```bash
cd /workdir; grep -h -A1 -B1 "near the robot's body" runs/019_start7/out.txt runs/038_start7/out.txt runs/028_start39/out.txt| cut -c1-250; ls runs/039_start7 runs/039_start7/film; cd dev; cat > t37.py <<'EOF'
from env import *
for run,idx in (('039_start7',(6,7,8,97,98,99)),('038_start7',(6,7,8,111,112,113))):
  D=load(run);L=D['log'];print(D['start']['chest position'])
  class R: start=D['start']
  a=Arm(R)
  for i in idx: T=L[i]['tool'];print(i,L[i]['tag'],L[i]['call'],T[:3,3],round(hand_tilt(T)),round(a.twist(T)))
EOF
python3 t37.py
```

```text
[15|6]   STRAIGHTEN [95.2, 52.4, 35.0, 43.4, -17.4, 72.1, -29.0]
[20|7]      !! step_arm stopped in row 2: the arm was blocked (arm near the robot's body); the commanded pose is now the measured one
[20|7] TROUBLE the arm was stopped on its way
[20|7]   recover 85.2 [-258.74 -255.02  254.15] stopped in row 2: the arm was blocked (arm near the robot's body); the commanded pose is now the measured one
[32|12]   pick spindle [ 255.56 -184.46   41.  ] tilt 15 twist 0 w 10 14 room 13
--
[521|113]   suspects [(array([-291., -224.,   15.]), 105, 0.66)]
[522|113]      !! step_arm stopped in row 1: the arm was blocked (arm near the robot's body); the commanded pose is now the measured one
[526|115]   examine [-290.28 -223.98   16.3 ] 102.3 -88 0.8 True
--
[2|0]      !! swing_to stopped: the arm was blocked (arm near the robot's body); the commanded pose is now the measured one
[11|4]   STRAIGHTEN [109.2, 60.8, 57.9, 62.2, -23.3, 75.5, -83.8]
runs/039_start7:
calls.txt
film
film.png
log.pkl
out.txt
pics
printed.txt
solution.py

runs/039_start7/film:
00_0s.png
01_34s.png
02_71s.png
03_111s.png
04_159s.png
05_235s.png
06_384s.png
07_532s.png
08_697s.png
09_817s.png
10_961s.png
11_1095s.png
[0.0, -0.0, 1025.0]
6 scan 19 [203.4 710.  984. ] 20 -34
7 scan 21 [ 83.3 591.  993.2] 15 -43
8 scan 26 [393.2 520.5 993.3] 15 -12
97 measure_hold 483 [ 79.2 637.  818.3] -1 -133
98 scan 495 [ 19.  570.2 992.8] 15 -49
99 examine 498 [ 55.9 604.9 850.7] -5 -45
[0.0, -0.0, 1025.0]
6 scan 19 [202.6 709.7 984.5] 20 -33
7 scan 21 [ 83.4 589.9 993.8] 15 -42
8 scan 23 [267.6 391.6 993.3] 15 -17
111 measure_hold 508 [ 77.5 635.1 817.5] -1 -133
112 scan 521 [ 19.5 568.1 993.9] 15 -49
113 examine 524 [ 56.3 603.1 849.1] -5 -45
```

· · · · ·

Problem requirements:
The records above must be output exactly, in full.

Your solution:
```bash
cd /workdir; grep -h -A1 -B1 "near the robot's body" runs/019_start7/out.txt runs/038_start7/out.txt runs/028_start39/out.txt| cut -c1-250; ls runs/039_start7 runs/039_start7/film; cd dev; cat > t37.py <<'EOF'
from env import *
for run,idx in (('039_start7',(6,7,8,97,98,99)),('038_start7',(6,7,8,111,112,113))):
  D=load(run);L=D['log'];print(D['start']['chest position'])
  class R: start=D['start']
  a=Arm(R)
  for i in idx: T=L[i]['tool'];print(i,L[i]['tag'],L[i]['call'],T[:3,3],round(hand_tilt(T)),round(a.twist(T)))
EOF
python3 t37.py
```

```text
[15|6]   STRAIGHTEN [95.2, 52.4, 35.0, 43.4, -17.4, 72.1, -29.0]
[20|7]      !! step_arm stopped in row 2: the arm was blocked (arm near the robot's body); the commanded pose is now the measured one
[20|7] TROUBLE the arm was stopped on its way
[20|7]   recover 85.2 [-258.74 -255.02  254.15] stopped in row 2: the arm was blocked (arm near the robot's body); the commanded pose is now the measured one
[32|12]   pick spindle [ 255.56 -184.46   41.  ] tilt 15 twist 0 w 10 14 room 13
--
[521|113]   suspects [(array([-291., -224.,   15.]), 105, 0.66)]
[522|113]      !! step_arm stopped in row 1: the arm was blocked (arm near the robot's body); the commanded pose is now the measured one
[526|115]   examine [-290.28 -223.98   16.3 ] 102.3 -88 0.8 True
--
[2|0]      !! swing_to stopped: the arm was blocked (arm near the robot's body); the commanded pose is now the measured one
[11|4]   STRAIGHTEN [109.2, 60.8, 57.9, 62.2, -23.3, 75.5, -83.8]
runs/039_start7:
calls.txt
film
film.png
log.pkl
out.txt
pics
printed.txt
solution.py

runs/039_start7/film:
00_0s.png
01_34s.png
02_71s.png
03_111s.png
04_159s.png
05_235s.png
06_384s.png
07_532s.png
08_697s.png
09_817s.png
10_961s.png
11_1095s.png
[0.0, -0.0, 1025.0]
6 scan 19 [203.4 710.  984. ] 20 -34
7 scan 21 [ 83.3 591.  993.2] 15 -43
8 scan 26 [393.2 520.5 993.3] 15 -12
97 measure_hold 483 [ 79.2 637.  818.3] -1 -133
98 scan 495 [ 19.  570.2 992.8] 15 -49
99 examine 498 [ 55.9 604.9 850.7] -5 -45
[0.0, -0.0, 1025.0]
6 scan 19 [202.6 709.7 984.5] 20 -33
7 scan 21 [ 83.4 589.9 993.8] 15 -42
8 scan 23 [267.6 391.6 993.3] 15 -17
111 measure_hold 508 [ 77.5 635.1 817.5] -1 -133
112 scan 521 [ 19.5 568.1 993.9] 15 -49
113 examine 524 [ 56.3 603.1 849.1] -5 -45
```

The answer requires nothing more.